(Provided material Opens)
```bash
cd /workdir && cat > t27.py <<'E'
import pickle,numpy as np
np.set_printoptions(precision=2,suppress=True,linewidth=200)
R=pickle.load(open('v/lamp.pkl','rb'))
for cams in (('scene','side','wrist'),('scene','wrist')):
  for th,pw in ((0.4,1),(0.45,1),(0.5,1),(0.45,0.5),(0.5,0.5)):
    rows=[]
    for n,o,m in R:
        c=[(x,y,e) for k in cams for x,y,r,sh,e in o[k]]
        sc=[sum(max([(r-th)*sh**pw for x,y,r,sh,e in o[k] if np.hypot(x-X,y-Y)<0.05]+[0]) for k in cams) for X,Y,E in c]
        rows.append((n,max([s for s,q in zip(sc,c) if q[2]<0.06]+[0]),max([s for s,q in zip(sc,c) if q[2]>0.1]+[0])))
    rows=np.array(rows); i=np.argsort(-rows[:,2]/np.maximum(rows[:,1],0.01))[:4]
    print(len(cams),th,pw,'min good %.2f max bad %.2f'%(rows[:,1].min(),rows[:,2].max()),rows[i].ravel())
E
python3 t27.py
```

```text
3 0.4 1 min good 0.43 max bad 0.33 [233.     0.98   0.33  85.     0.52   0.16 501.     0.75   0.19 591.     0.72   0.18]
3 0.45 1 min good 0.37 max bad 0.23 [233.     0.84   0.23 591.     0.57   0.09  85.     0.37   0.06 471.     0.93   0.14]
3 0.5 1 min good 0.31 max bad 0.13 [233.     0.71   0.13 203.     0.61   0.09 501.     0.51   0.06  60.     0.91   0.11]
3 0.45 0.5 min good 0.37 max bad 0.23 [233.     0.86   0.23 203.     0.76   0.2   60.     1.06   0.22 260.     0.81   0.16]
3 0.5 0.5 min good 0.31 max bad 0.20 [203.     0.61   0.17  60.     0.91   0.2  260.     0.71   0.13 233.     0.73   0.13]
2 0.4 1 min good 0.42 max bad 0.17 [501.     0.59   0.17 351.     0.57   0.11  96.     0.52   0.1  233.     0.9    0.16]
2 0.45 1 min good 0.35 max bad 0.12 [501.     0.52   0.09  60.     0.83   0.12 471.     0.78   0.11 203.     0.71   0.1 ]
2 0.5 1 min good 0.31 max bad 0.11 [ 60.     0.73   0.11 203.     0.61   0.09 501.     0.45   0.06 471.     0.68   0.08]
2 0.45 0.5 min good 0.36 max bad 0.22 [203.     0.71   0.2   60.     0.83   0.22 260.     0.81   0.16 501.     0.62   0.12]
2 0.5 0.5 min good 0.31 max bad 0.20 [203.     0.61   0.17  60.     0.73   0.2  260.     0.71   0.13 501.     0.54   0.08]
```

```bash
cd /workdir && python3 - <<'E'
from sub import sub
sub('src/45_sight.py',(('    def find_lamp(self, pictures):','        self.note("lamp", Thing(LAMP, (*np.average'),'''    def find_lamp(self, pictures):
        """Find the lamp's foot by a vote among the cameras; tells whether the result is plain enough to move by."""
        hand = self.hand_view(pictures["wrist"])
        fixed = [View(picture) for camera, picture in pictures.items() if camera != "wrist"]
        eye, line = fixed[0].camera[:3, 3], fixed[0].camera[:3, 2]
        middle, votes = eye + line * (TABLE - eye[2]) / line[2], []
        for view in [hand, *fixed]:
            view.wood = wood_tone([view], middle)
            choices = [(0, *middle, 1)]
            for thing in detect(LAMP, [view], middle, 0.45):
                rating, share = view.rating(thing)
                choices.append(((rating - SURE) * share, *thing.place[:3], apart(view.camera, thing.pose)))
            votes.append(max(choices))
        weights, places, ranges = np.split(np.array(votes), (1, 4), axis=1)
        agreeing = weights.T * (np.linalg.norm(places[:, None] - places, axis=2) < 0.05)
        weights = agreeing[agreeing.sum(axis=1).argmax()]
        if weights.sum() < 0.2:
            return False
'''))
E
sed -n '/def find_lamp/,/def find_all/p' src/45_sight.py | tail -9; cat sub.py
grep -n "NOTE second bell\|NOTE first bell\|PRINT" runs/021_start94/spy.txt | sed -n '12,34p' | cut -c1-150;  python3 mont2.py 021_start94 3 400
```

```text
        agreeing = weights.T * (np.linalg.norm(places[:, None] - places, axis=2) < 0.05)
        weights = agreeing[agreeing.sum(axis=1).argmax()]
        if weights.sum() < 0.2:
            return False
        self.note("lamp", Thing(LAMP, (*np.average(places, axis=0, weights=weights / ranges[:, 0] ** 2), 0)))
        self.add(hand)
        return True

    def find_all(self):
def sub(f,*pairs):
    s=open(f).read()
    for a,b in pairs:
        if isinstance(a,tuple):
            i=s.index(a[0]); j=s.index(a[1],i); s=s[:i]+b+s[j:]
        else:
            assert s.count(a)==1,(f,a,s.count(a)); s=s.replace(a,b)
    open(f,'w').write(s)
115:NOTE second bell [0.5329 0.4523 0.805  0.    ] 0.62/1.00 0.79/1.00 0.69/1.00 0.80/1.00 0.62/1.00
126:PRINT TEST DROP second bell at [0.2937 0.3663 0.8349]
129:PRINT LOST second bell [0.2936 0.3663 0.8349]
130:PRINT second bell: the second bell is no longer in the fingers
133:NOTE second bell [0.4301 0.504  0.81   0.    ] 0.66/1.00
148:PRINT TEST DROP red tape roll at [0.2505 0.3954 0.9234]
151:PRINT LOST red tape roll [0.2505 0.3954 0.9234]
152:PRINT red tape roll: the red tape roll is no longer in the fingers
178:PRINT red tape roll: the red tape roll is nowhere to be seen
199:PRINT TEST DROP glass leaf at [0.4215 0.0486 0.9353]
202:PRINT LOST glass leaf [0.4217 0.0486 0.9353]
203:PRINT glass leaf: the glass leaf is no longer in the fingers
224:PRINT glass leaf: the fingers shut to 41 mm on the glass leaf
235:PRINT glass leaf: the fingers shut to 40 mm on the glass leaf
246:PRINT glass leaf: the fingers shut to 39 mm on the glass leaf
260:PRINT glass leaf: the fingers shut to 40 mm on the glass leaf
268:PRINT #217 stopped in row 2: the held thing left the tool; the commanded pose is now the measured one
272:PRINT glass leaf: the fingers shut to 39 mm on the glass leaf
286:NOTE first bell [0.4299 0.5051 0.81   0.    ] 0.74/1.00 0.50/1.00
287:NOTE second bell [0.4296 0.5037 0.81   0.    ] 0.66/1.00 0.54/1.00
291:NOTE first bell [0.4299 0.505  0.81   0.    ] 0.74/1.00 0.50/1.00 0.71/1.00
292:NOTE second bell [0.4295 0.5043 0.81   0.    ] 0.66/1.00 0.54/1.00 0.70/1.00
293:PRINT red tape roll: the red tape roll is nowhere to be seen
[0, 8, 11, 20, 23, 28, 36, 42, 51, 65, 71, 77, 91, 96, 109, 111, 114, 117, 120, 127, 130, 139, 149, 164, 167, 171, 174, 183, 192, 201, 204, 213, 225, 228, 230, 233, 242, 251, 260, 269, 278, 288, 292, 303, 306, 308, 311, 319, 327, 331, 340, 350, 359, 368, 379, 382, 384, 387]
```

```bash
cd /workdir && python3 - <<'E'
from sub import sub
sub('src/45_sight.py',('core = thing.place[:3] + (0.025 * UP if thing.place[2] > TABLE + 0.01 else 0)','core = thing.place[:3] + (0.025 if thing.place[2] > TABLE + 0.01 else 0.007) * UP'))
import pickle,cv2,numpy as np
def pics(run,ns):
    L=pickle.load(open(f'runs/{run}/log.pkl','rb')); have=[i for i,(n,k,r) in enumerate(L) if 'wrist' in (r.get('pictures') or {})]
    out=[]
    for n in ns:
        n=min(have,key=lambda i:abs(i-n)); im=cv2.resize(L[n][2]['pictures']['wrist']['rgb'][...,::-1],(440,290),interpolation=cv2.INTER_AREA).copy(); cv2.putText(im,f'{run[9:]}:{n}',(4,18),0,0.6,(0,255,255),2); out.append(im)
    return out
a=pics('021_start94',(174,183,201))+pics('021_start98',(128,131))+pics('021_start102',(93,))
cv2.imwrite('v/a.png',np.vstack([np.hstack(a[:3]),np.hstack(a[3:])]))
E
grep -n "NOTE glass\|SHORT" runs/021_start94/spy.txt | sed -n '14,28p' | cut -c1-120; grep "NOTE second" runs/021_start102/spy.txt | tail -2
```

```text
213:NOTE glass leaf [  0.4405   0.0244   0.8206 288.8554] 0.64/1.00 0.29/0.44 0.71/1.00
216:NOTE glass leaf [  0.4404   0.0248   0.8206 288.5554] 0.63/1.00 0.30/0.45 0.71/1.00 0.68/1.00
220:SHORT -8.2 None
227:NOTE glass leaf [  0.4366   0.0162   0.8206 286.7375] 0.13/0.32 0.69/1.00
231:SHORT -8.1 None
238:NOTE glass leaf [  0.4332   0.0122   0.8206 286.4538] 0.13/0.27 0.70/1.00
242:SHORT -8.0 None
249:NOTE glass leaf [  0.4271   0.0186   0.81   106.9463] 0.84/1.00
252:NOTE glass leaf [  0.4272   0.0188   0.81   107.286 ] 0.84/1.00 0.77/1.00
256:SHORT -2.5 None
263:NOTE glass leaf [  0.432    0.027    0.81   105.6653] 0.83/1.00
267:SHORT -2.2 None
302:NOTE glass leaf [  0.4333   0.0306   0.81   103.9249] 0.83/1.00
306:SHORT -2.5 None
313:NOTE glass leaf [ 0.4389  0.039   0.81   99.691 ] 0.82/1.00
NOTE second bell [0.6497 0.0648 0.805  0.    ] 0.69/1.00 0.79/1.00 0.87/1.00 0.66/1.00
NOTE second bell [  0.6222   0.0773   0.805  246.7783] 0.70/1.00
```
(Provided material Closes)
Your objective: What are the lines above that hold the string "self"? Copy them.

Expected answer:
sub('src/45_sight.py',(('    def find_lamp(self, pictures):','        self.note("lamp", Thing(LAMP, (*np.average'),'''    def find_lamp(self, pictures):
        hand = self.hand_view(pictures["wrist"])
        self.note("lamp", Thing(LAMP, (*np.average(places, axis=0, weights=weights / ranges[:, 0] ** 2), 0)))
        self.add(hand)
    def find_all(self):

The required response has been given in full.